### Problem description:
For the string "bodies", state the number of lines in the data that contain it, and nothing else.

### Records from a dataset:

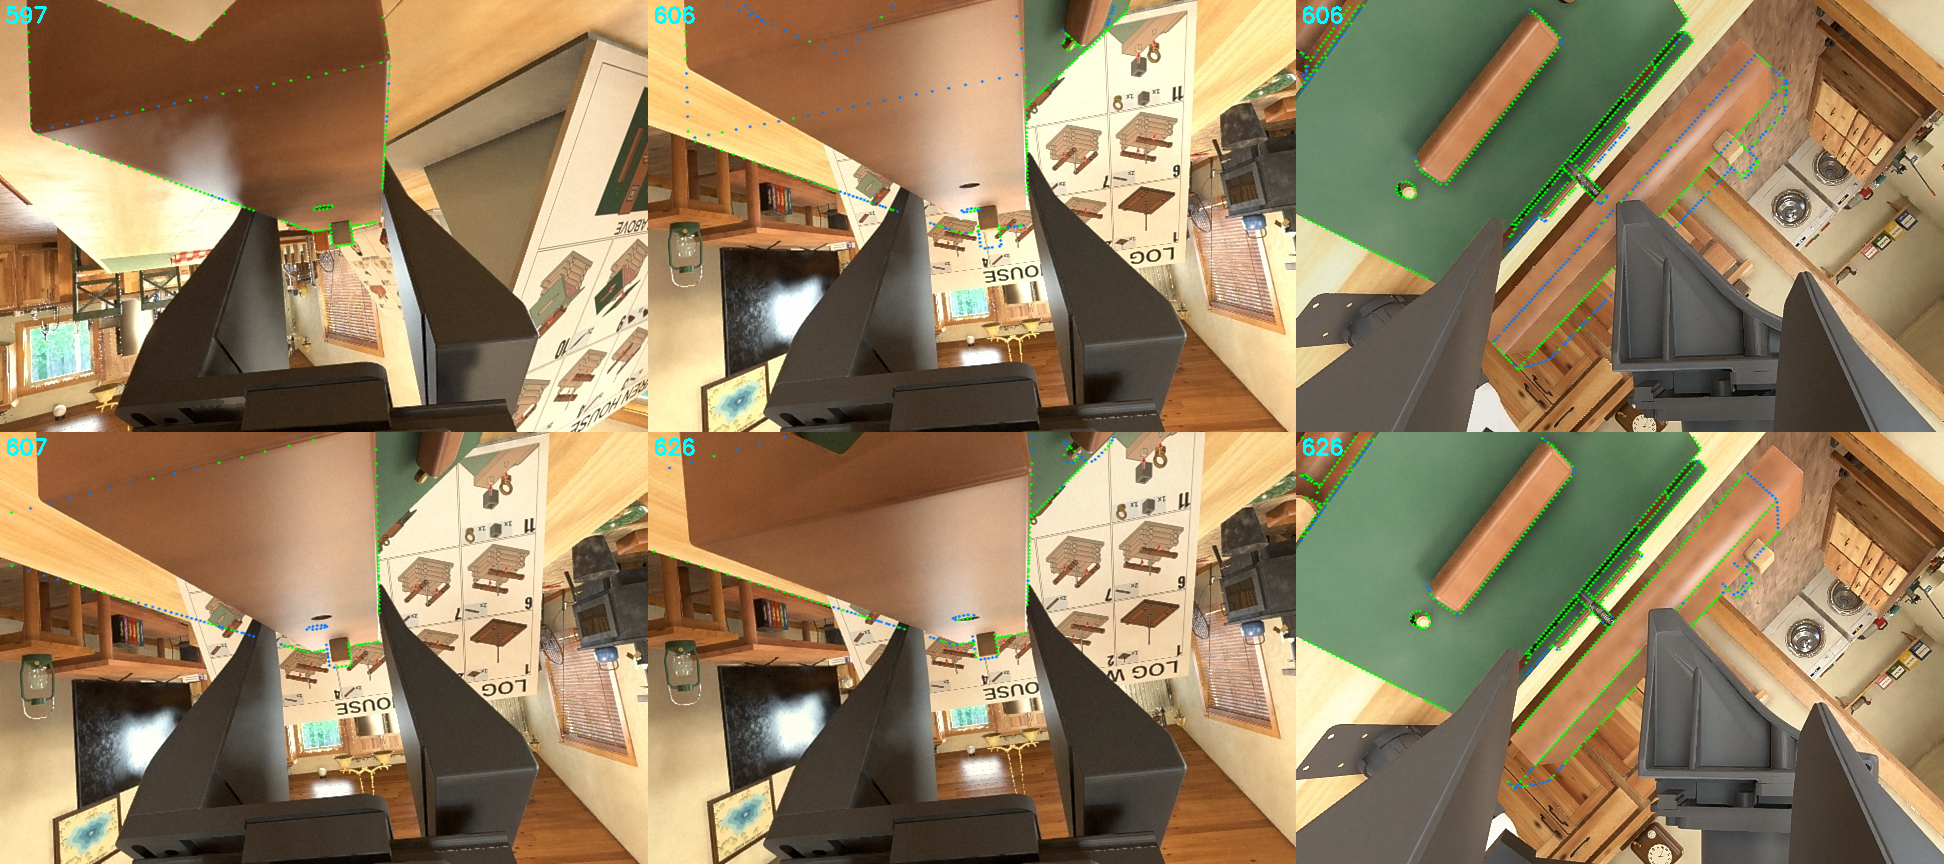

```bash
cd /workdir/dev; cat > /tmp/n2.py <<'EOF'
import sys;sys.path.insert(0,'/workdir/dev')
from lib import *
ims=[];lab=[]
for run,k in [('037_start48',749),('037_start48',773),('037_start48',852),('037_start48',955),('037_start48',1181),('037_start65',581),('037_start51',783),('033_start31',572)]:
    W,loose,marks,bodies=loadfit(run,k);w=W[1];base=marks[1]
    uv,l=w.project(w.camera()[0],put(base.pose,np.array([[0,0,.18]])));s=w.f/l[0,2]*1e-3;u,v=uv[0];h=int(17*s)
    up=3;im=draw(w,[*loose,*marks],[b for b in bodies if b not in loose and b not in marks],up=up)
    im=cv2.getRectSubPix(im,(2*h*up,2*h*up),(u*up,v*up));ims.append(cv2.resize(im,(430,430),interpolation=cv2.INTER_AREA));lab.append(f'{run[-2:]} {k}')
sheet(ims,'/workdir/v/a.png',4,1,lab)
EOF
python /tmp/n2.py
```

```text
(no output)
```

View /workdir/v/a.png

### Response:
2